Roberta Oberti¹, Simona Quartieri^2,*, Maria Chiara Dalconi^2,, Federico Boscherini³, Gianluca Iezzi⁴, Massimo Boiocchi⁵ and Sigrid Griet Eeckhout⁶

¹ CNR, Istituto di Geoscienze e Georisorse, Università di Pavia, via Ferrata 1, I-27100 Pavia, Italy
² Dipartimento di Scienze della Terra,Università di Messina, Salita Sperone 31, I-98166 Messina S. Agata, Italy
³ Dipartimento di Fisica and CNISM, Università di Bologna, Viale Berti Pichat 6/2, I-40127 Bologna, Italy
⁴ Dipartimento di Scienze della Terra, Università di Chieti, via dei Vestini 30, I-66013 Chieti Scalo, Italy
⁵ Centro Grandi Strumenti, Università di Pavia, via Bassi 21, I-27100 Pavia, Italy
⁶ European Synchrotron Radiation Facility, 6 rue Jules Horowitz, BP 220, F-38043 Grenoble Cedex, France

Correspondence: ^* E-mail: simonaq{at}unimo.it

We applied different independent techniques (electron microprobe analysis, structure refinement, and X-ray absorption spectroscopy) to unravel the possible mechanisms of Sc incorporation in the pyrope-grossular join. Samples were synthesized at elevated pressure and temperature by adding 5 wt% of Sc₂O₃ to selected nominal compositions (pyrope, pyrope₆₀grossular₄₀, pyrope₂₀grossular₈₀, and grossular). In this way, the site of incorporation was not pre-determined, and only depends on the availability of a mechanism for local charge-balance. The EXAFS spectra of the two end-members could be analyzed by a multi-shell fit procedure, whereas the chemical heterogeneity of the Sc-doped solid-solution terms prevented this approach. However, the available information allows detection of different mechanisms of incorporation, which are active as a function of the bulk composition.
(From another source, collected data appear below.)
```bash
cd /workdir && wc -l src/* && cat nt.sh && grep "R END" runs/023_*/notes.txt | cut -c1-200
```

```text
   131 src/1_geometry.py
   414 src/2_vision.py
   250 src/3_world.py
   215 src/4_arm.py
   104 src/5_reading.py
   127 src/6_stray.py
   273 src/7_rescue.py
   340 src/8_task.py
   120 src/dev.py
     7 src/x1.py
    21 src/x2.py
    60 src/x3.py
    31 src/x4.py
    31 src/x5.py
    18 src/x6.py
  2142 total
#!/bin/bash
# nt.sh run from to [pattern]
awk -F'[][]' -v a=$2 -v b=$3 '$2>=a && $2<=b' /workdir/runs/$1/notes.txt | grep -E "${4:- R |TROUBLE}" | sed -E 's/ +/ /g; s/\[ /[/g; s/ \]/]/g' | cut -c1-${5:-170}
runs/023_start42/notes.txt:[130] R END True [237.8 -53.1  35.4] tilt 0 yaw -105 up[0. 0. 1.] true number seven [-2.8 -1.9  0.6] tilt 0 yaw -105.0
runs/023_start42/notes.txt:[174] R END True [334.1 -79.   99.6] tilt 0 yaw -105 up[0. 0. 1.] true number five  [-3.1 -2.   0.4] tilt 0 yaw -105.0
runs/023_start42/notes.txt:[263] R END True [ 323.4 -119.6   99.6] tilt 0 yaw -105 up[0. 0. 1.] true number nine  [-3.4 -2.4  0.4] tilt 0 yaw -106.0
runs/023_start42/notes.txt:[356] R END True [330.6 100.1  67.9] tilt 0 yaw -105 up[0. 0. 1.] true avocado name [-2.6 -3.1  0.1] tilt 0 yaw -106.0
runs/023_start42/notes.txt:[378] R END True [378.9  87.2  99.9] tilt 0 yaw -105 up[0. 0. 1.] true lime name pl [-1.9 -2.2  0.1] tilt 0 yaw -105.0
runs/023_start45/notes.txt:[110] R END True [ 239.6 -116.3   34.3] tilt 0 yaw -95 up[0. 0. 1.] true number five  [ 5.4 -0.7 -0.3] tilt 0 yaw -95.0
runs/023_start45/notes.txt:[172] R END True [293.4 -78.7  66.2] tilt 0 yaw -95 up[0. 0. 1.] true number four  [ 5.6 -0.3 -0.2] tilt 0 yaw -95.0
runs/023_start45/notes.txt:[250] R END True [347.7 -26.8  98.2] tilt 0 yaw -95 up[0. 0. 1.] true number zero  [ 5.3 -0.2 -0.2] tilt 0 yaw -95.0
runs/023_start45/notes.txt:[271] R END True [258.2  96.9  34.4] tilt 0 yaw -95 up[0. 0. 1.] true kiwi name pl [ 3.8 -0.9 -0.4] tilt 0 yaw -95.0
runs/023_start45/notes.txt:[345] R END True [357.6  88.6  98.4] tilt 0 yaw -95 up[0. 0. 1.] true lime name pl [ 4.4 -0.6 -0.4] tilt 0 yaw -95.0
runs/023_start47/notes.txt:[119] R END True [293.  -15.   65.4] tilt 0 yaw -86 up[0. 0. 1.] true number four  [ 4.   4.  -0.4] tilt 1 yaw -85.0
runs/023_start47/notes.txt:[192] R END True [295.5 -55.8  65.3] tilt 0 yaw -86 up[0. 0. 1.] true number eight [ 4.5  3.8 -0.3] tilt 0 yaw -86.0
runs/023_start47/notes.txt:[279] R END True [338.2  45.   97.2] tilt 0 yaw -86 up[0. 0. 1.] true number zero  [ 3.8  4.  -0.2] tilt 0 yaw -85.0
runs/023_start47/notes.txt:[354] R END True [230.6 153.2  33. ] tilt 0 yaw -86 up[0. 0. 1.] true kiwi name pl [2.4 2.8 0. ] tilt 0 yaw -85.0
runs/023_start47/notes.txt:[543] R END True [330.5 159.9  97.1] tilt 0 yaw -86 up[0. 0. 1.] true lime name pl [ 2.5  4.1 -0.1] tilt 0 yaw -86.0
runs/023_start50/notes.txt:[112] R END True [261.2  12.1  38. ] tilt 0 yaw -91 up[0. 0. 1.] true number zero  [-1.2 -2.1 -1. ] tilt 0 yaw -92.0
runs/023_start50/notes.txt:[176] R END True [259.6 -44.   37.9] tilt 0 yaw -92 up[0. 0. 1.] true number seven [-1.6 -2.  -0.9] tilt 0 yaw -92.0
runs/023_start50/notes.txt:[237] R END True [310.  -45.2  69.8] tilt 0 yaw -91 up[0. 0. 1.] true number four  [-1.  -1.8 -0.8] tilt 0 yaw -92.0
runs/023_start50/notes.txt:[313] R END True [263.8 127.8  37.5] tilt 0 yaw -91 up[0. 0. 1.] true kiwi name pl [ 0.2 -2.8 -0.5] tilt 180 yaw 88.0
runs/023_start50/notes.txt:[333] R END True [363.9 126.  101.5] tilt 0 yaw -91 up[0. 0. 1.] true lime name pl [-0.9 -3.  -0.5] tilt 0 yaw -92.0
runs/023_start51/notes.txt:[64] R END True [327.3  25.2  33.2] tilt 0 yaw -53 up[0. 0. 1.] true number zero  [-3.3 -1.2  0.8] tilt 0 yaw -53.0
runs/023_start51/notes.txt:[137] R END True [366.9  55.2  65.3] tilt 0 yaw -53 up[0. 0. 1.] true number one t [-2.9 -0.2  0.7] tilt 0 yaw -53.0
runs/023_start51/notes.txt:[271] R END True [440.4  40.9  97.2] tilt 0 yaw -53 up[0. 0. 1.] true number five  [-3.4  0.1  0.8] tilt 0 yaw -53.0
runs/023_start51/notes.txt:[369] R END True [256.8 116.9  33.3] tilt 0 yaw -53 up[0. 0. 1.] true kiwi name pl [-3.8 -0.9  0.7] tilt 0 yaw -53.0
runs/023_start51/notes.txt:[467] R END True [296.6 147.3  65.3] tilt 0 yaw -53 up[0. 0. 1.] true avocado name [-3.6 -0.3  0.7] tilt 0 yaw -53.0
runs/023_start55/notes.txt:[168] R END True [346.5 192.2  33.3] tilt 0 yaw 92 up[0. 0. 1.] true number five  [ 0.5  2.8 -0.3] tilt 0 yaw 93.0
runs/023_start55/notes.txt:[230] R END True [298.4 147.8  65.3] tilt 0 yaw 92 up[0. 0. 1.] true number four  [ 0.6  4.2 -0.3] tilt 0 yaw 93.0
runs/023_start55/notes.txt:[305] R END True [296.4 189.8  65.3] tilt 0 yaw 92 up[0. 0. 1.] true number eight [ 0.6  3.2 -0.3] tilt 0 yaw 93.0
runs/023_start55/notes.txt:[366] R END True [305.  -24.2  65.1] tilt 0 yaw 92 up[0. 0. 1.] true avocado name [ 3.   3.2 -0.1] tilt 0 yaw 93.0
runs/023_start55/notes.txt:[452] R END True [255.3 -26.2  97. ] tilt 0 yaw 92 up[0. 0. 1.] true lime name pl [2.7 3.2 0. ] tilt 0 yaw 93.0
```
In pyrope, Sc mainly enters the dodecahedral X site, and the local charge balance is achieved by incorporation of Mg at the adjacent tetrahedral Z site. Local charge-balance requirements suggest that a Z site occupied by Mg bridges two X sites occupied by Sc. When the entrance of Ca provides relaxation of the averaged structure, Sc may enter all the three available cation sites via the coupled heterovalent exchange ^XSc₁^ZSc₁^XMg_–1^ZSi_–1 and the homovalent exchange ^YSc₁^YAl_–1. In the samples of this work, there is an apparent limit in the Sc incorporation at the Y site, which is in contrast to the favored mechanism of incorporation in Sc-doped andradites. This limit can be explained in terms of relative dimensions of the structural sites when Al is the dominant Y cation. These results must be taken into account when evaluating trace-element behavior in garnets for geochemical purposes. In particular, they explain why D_Sc can be treated together with D_REE in models based on the elastic strain theory in garnets close to the pyrope composition, but deviate from the parabolic fit in grossular-rich garnets.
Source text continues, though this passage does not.